Dün tartışmamızın ardından konuştuğumuz tek şey uyuma konusuydu. "Ben yatakta yatacağım. Siz nerede yatmak isterseniz yatabilirsiniz ama benden en uzak köşede uyumanızı tavsiye ederim. Zira on adımdan fazla yakında olduğunuzu gördüğüm an sizin kim olduğunuzu umursamaz ve şiddete başvururum." Demiştim.
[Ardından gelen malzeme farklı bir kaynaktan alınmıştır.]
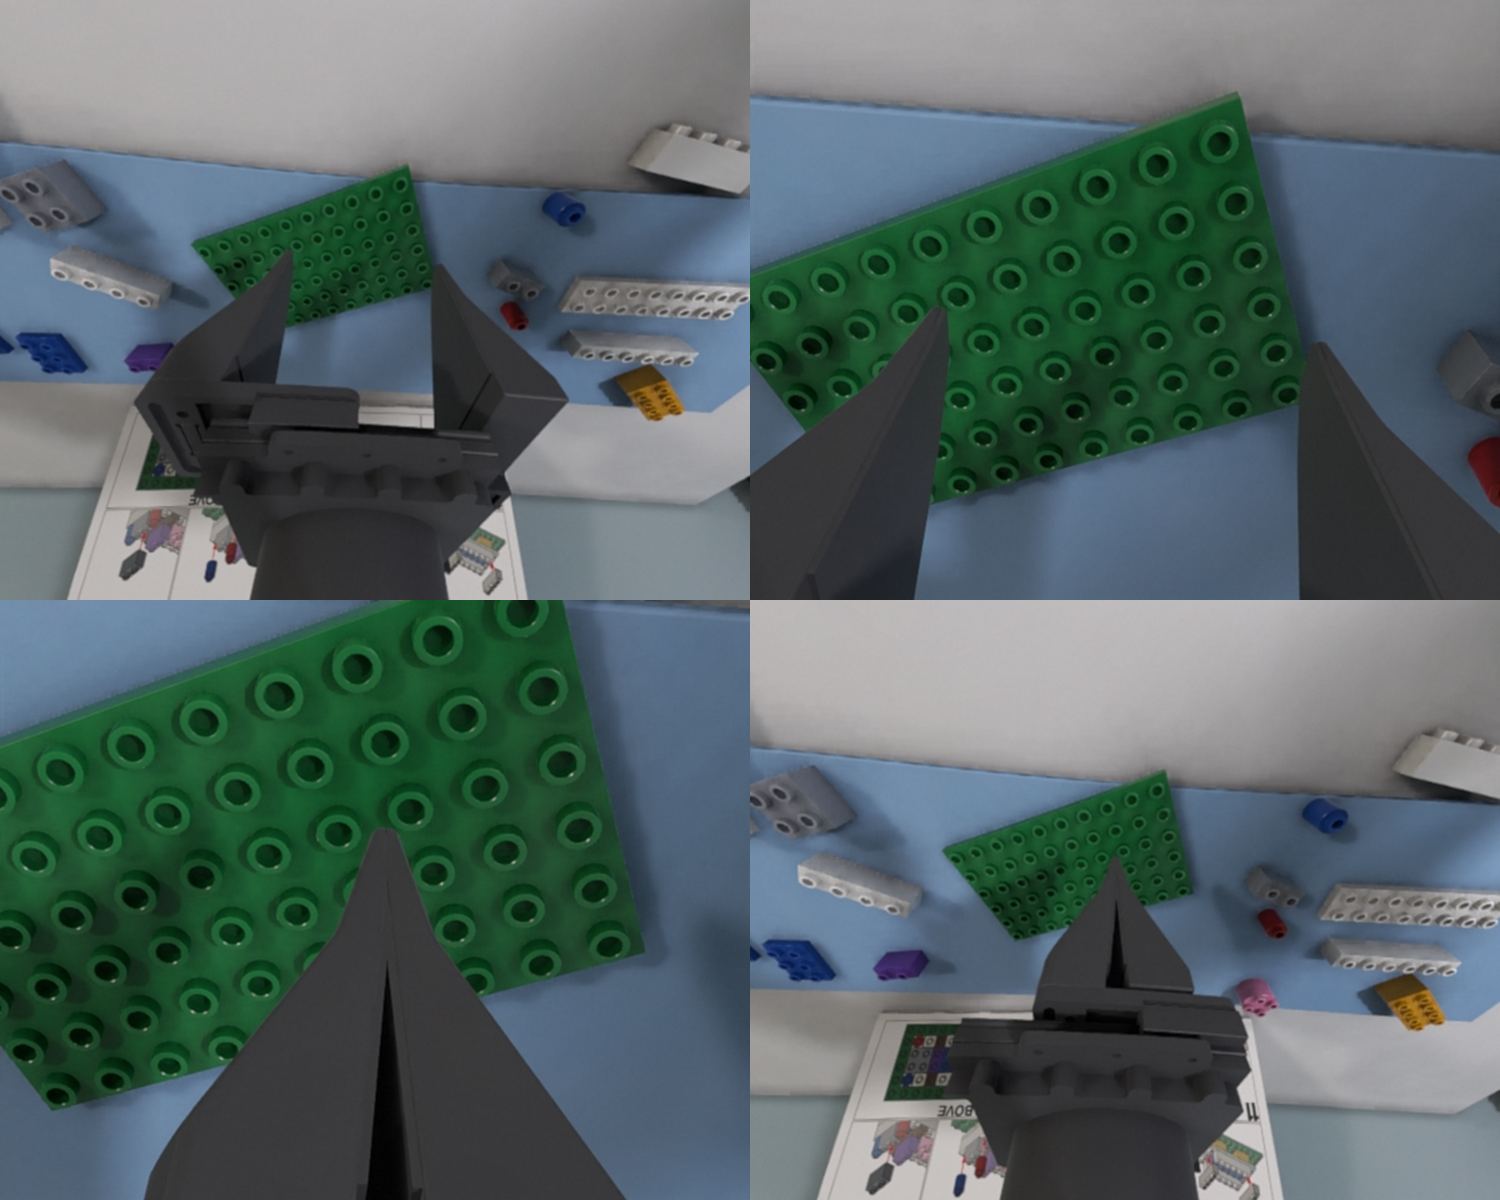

Daha önce herhangi bir kavga girişimim olmamıştı ama o kadar öfkeliydim ki o an, onu mahvedecek gücü kendimde hissetmiştim. Benim sinirli çıkışıma karşılık bir şey söyler sanmıştım ama hayır, hiçbir şey söylememişti. Hatasının farkında mıydı yoksa uğraşmak mı istememişti, anlamamıştım.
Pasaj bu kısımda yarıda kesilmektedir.